They had surrounded us so quickly; we barely had time to get to our swords. Blood red eyes glowing like hot embers in the trees getting larger and larger as even more and more became visible in the distance. The time between their exit from the trees and first contact between us and them seemed to last forever. It was more silent than the instant before a child lets out their first shouts, and then time seemed to accelerate back to normal, but not stop at normal. Everything moved so fast, shouts from behind, horses and men and things running and slashing in all directions.

I fled. A fleeting instinct was all I had to rely on. Downhill, into cover, away. All around me I heard things cracking, the crunches could have been bones or branches, but I knew it was both. I knew fleeing led to decimation, I wondered what staying led to.

Excruciatingly loud screams emanated from the direction in which the auxilia had fled, their instincts evidently worse than mine. When I heard the screams begin to change into something like moans, I took stock of my surroundings. Nothing aroused memory, everywhere it was pitch black. And then again I saw it, red emanating from the holes in the black leaves of the trees, coming into and then leaving my view. Again I took stock, but this time of my resources. I was breathing heavily, my chest rose and fell rapidly and sporadically, I was without armor. But I had my Gladius. The sharp edges had not yet forsaken me, and I expected the Gods too were still with me.

Why I tried hiding, I cannot be sure. It was a mistake. Hiding 20 feet up into a tree, however, was fortunate, though just a stroke of luck. I saw the army walking near my tree, and almost as a unit they stopped. And walked toward me. The slowness of their march was both comforting and terrifying.

At least 800 corpses walked toward me, spears and swords sticking haphazardly out from their arms, legs, and torsos, then suddenly the group stopped. For what seemed like a few moments, long enough for communication to occur, but I heard nothing. Then three bodies moved forward, away from the group. I saw clearly that they held axes. As they approached, I saw more than just the glimmer of their axes in the moonlight, I saw also their half equipped Roman Armor, and even worse than that, their faces and eyes. I recognized one, two, all three of the faces, but the embers that were their unflinching eyes seemed utterly fixated.

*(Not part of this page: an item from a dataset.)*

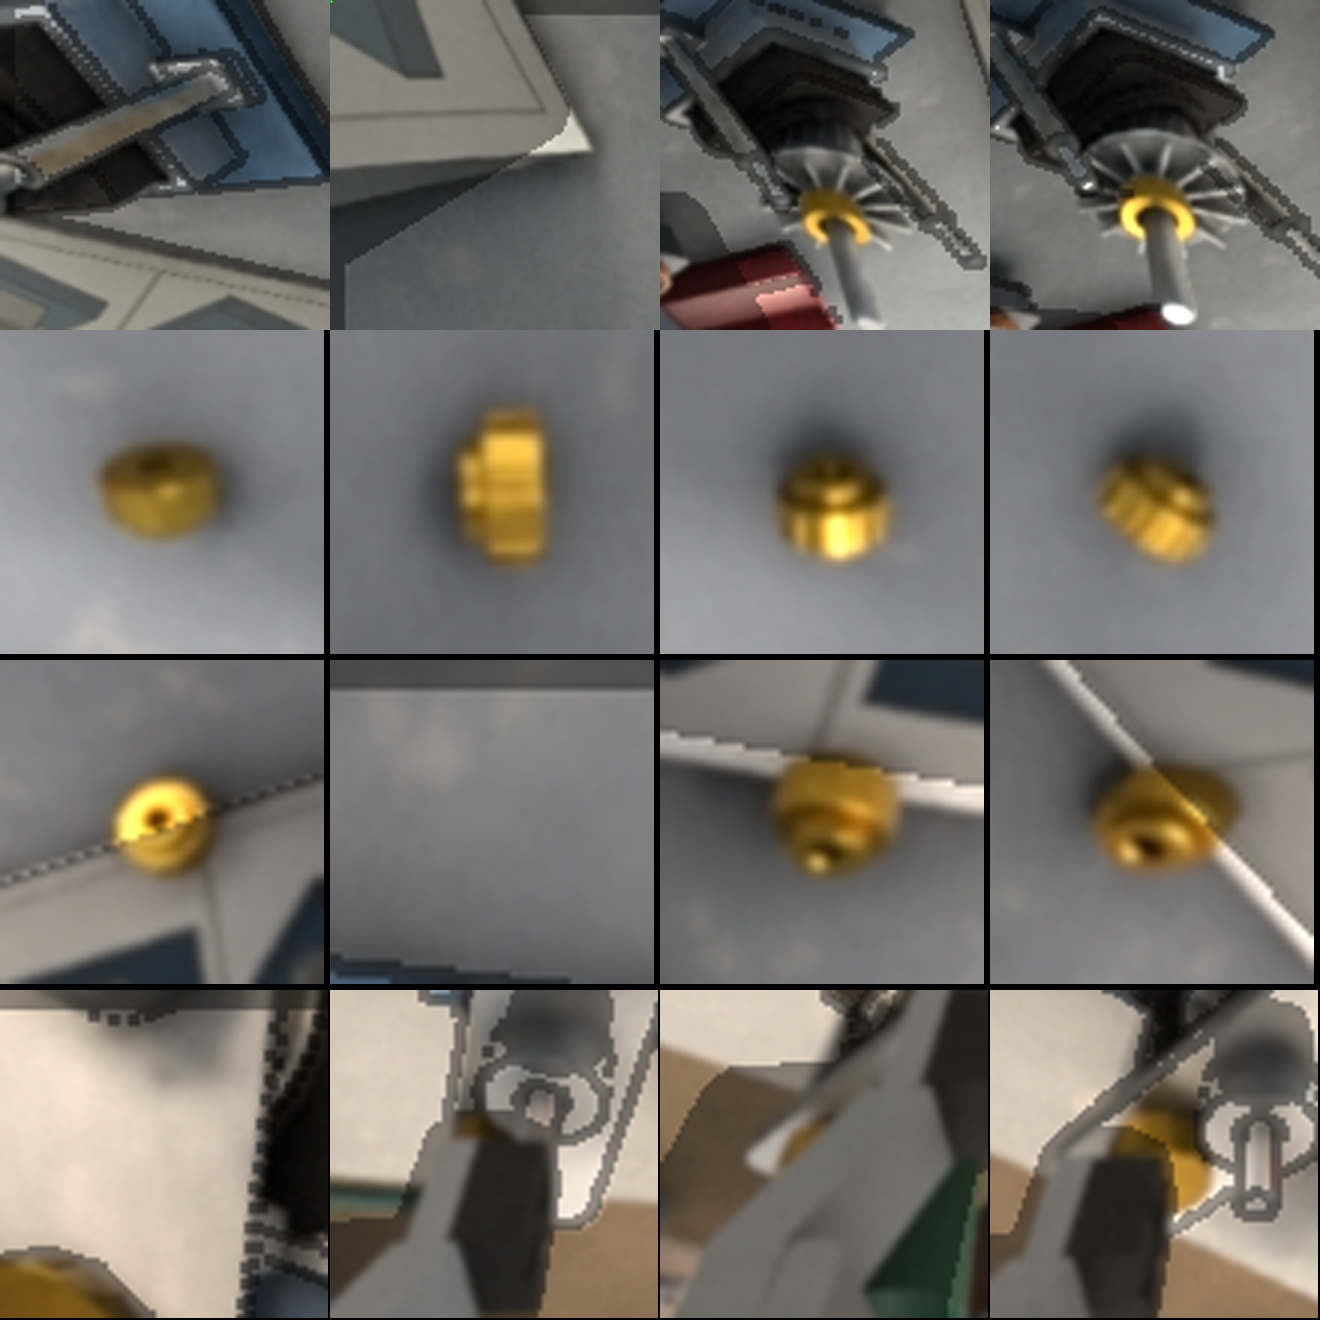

I was prepared for the tree to crumble long before my ex-allies began to chop away at it, however no amount of preparation could prepare me for a 20-foot drop. It was by sheer luck that I didn’t break an ankle; I was approaching my max speed immediately after I hit the ground. A brief look behind me informed me of an oncoming torrent of pain, suffering, and Red eyes.

I can’t be sure why, but I easily outran the group. My panic largely abated with the growing distance between them and myself. All I could think about was the time between when the group stopped and the few separated. It had to have been some sort of communication and leadership. Removing the leaders was the only way to help Rome.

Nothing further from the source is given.